In their place, firms are focusing on project-based data assessments. These ask data science candidates to analyze real-world data provided by the company. Rather than having a single correct answer, project-based assessments are often more open-ended, encouraging exploration. Interviewees typically submit code and a write-up of their results. These have a number of advantages, both in terms of form and substance.
First, the environment for data assessments is far more realistic. Brain teasers unnecessarily put candidates on the spot or compel them to awkwardly code on a whiteboard. Because answers to brain teasers are readily Google-able, internet resources are off-limits. On the job, it is unlikely that you’ll be asked to code on a whiteboard or perform mental math with someone peering over your shoulder. It is incomprehensible that you’ll be denied internet access during work hours.
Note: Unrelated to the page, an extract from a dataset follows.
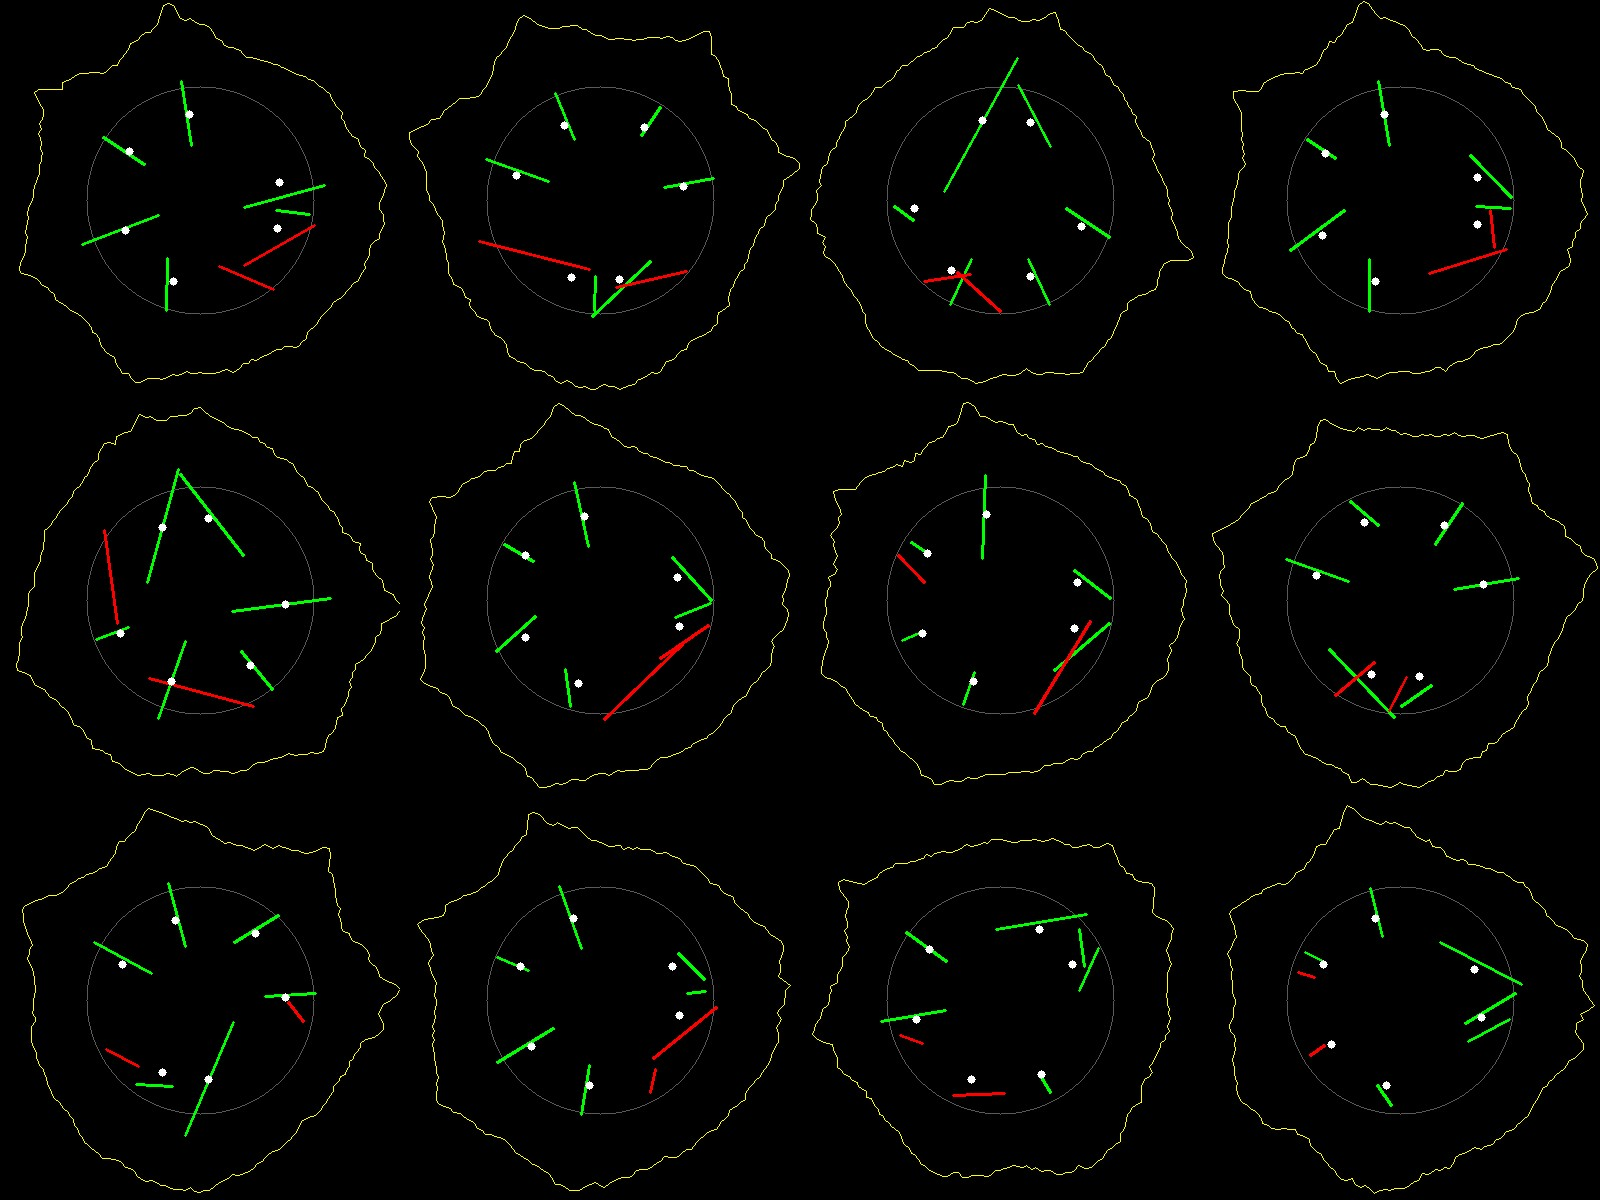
Data assessments also allow the applicants to complete the assessment at a more realistic pace, using their favorite IDE or coding environment.
“Take-home challenges give you a chance to simulate how the candidate will perform on the job more realistically than with puzzle interview questions,” said Sean Gerrish, an engineering manager and author of “How Smart Machines Think.”
Second, the substance of data assessments is also more realistic. By design, brainteasers are tricky or test knowledge of well-known algorithms. In real life, one would never write these algorithms by hand (you would use one of the dozens of solutions freely available on the internet) and the problems encountered on the job are rarely tricky in the same way. By giving candidates real data they might work with and structuring the deliverable in line with how results are actually shared at the company, data projects are more closely aligned with actual job skills.
Jesse Anderson, an industry veteran and author of “Data Teams,” is a big fan of data assessments: “It’s a mutually beneficial setup. Interviewees are given a fighting chance that mimics the real-world. Managers get closer to an on-the-job look at a candidate’s work and abilities.” Project-based assessments have the added benefit of assessing written communication strength, an increasingly important skill in the work-from-home world of COVID-19.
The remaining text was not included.